We took 230 audience members per show inside the brain of Mary Shelly’s monster through virtual reality headsets - a world first for theatre.
“We want to take the audience to the arctic,” they said. “We want to put them in the minds eye of an AI,” they said. “We want everyone to experience it at the same time,” they said.
“Sure,” we said.
National Youth Theater's modern adaptation explores themes of artificial intelligence, emotional learning and what it means to be post-human. We helped firmly integrate the VR experience into the main narrative so it became part of the vernacular of the play.
We trekked to remote areas of the arctic circle and filmed on location in the Ilulissat Icefjord and on the Kangerlussuaq Glacier in Greenland using a stereoscopic 3D 360 camera.
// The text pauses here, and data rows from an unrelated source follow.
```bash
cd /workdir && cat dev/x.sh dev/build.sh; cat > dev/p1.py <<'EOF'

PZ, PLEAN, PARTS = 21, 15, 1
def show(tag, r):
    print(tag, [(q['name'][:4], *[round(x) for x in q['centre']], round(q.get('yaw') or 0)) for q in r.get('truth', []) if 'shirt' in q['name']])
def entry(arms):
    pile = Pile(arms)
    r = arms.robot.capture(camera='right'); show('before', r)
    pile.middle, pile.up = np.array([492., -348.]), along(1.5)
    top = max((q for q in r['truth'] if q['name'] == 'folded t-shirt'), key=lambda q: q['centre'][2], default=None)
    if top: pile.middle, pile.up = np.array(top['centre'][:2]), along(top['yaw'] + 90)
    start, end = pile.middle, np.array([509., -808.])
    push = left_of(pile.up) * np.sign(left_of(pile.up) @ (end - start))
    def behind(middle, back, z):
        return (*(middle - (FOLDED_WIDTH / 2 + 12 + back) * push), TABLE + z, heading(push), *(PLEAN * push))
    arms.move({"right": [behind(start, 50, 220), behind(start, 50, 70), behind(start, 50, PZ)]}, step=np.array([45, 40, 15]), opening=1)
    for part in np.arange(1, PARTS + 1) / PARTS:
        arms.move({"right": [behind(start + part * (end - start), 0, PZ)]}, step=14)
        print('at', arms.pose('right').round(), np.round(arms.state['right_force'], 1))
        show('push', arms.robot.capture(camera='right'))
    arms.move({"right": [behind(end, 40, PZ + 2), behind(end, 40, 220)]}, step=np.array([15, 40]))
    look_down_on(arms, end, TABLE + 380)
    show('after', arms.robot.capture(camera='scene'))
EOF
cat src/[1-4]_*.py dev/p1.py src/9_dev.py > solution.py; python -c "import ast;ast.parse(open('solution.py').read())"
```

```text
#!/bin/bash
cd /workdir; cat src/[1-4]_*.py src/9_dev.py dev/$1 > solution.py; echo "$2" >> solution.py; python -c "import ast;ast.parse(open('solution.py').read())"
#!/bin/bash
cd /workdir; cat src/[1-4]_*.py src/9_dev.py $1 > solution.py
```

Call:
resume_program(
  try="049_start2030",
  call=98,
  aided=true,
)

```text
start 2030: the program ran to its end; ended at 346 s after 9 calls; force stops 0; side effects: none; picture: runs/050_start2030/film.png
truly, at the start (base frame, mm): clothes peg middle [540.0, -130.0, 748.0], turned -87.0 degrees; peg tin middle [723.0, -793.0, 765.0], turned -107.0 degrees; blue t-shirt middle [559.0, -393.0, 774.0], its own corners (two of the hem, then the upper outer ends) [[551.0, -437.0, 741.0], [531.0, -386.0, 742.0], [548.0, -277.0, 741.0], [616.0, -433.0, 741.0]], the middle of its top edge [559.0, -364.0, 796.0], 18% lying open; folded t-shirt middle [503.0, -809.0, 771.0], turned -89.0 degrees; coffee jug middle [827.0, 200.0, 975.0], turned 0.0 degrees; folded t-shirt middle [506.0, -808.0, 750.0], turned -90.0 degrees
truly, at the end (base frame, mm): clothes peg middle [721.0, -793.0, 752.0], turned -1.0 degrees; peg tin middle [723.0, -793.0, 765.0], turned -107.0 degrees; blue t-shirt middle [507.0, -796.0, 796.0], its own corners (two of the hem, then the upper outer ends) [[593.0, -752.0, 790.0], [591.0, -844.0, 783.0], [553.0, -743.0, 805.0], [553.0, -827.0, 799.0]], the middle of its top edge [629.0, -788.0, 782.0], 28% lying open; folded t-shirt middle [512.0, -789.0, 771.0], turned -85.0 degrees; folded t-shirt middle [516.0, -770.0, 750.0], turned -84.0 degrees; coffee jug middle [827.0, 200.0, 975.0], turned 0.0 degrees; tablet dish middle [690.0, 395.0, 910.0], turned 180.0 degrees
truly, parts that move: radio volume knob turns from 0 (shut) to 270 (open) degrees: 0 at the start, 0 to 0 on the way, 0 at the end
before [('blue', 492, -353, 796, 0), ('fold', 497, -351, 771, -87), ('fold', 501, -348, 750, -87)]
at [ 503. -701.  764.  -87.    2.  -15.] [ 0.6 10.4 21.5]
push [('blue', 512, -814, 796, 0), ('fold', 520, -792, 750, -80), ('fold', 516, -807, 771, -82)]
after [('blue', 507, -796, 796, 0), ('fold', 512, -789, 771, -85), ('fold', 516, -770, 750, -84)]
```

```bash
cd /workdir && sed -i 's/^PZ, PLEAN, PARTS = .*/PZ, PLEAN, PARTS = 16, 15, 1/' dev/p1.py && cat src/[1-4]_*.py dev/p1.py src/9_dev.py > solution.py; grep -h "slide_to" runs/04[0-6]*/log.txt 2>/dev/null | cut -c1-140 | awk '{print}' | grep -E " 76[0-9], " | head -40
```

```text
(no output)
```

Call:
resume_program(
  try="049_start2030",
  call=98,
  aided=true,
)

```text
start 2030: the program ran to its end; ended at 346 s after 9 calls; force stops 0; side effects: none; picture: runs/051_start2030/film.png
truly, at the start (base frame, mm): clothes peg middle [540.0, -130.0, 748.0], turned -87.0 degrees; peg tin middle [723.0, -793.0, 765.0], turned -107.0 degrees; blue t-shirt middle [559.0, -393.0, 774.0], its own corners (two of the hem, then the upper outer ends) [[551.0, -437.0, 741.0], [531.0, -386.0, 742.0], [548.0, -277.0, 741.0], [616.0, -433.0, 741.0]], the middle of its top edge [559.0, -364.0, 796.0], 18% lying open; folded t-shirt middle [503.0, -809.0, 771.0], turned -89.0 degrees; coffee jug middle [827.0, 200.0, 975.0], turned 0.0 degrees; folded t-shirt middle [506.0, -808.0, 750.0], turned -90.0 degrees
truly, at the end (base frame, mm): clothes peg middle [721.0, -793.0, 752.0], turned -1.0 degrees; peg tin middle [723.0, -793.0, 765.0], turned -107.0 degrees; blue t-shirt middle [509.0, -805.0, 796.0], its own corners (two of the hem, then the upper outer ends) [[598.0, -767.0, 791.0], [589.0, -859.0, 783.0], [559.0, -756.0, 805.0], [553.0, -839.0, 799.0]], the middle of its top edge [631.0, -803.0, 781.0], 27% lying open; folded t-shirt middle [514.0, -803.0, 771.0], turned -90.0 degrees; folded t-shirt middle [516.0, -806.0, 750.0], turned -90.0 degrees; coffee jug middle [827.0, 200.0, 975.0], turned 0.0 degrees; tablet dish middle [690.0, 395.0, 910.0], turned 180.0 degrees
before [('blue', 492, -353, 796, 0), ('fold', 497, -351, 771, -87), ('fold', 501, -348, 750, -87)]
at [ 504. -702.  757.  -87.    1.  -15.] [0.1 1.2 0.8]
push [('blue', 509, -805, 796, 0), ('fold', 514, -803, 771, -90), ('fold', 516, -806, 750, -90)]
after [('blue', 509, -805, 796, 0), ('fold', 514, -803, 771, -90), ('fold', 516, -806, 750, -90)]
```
We used motion capture to record expressive states of actors' faces, showing how the AI interpret emotions.
We used procedural animation to instruct a computer to create a visualisation of an AI brain.
Inspired by how smart cars interpret the world, we used volumetric capture to record a fight between a character and the AI which we integrated with a lidar scan of an environment.
A dedicated team of technicians were trained to run the day to day delivery of the VR content during the show to ensure a seamless audience experience.
“The way the NYT incorporated virtual reality into Frankenstein was an extraordinary creative and technical feat. VR transported a 19th century novel firmly into the 21st century, provoking deep thoughts about machines and intelligence."